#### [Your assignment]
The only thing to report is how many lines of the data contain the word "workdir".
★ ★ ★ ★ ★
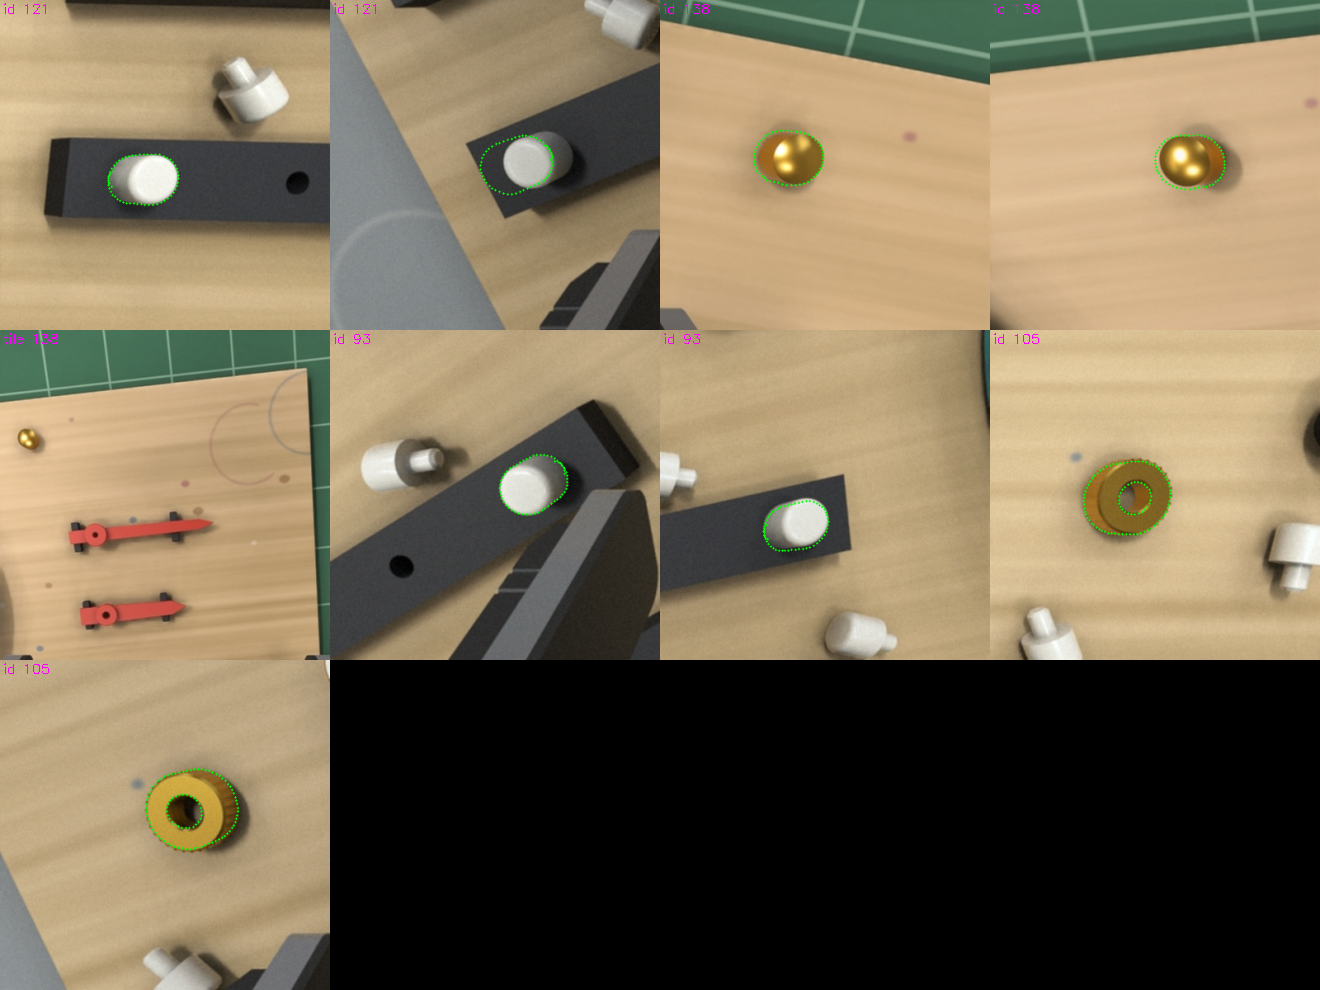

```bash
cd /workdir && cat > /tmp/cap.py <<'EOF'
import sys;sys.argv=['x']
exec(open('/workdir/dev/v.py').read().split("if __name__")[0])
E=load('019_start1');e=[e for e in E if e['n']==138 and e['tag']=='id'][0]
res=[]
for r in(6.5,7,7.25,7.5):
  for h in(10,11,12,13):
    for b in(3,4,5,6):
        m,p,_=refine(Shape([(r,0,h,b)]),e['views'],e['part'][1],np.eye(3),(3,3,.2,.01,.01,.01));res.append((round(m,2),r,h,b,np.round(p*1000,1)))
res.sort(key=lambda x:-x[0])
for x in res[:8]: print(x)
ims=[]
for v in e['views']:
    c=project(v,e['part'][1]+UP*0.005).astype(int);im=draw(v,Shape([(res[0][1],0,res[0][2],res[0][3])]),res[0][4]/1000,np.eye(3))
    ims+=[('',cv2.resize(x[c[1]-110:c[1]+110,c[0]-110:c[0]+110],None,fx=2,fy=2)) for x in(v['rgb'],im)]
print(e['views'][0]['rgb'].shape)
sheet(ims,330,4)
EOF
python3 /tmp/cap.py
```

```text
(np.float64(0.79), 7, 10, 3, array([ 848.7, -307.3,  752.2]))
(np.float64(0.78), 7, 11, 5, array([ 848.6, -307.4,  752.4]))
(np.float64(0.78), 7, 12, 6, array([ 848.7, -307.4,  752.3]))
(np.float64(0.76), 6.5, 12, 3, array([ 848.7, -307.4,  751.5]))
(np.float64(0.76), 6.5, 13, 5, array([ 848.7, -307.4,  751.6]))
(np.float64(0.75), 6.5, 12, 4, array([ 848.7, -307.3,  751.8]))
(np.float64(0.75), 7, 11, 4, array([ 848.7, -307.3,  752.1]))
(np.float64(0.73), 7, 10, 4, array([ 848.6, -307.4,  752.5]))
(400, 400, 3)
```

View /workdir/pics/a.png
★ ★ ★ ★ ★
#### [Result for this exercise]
3